Sceptical military analysts have said that my talk of PLA using Artificial Intelligence in warfare is futuristic and should not worry Indian military planners. They are wrong. As explained above, the US military is shifting to OCONUS tactical cloud because of PLA’s humongous cyber, electronic warfare and counter space capabilities. Without regular data and information flow, the war with be lost. This is precisely what the PLA will do to the Indian military by fighting to its strength.

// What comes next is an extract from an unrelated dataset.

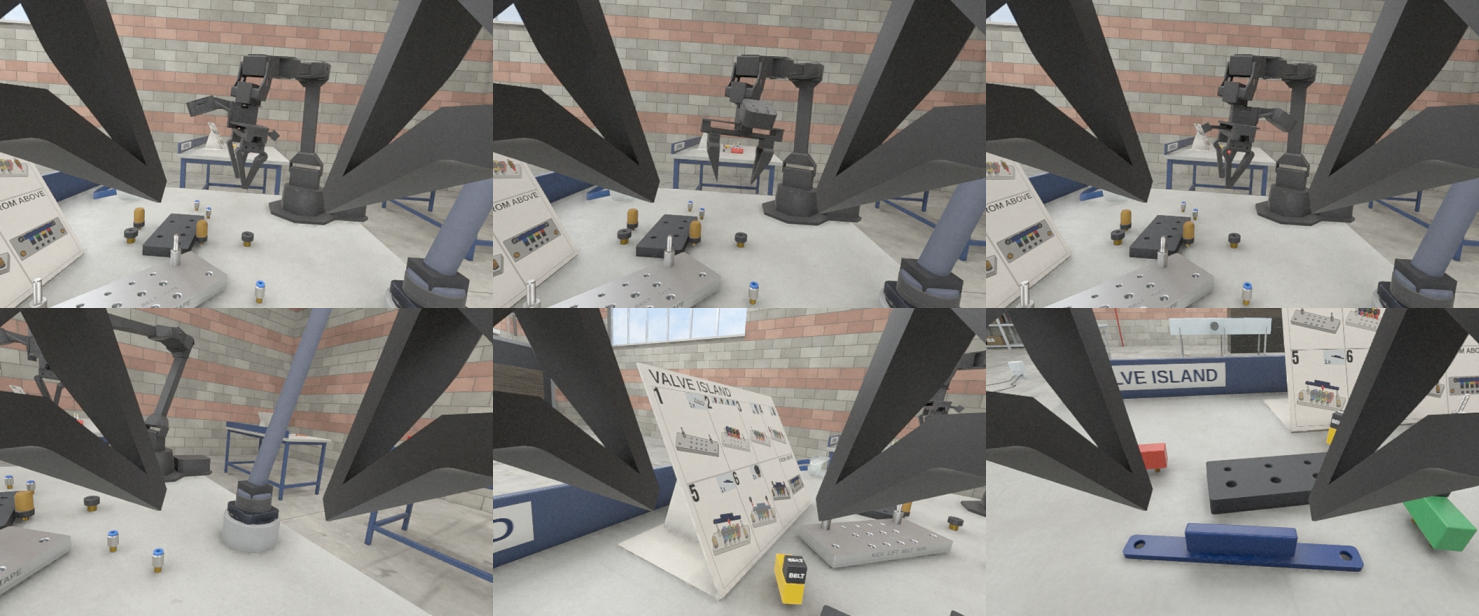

In addition to these virtual domain capabilities, the PLA has the largest inventory of missiles in the world. Chinese are good in rocket engines and microelectronics needed for land and air to air missiles which will blow up Indian command centres, air force bases and so on. Without communication, and command and control, war will be over in 72 hours; another shock and awe like the 1991 Gulf War that US fought with Iraq. An added benefit for the PLA will be to have the first-mover advantage in an AI-backed war against the US military.

Given China’s single-minded focus on its objectives, the clash in Tawang should be seen as a precursor to what lies ahead – war and peace on Chinese terms.

Pravin Sawhney is roving editor, Force newsmagazine.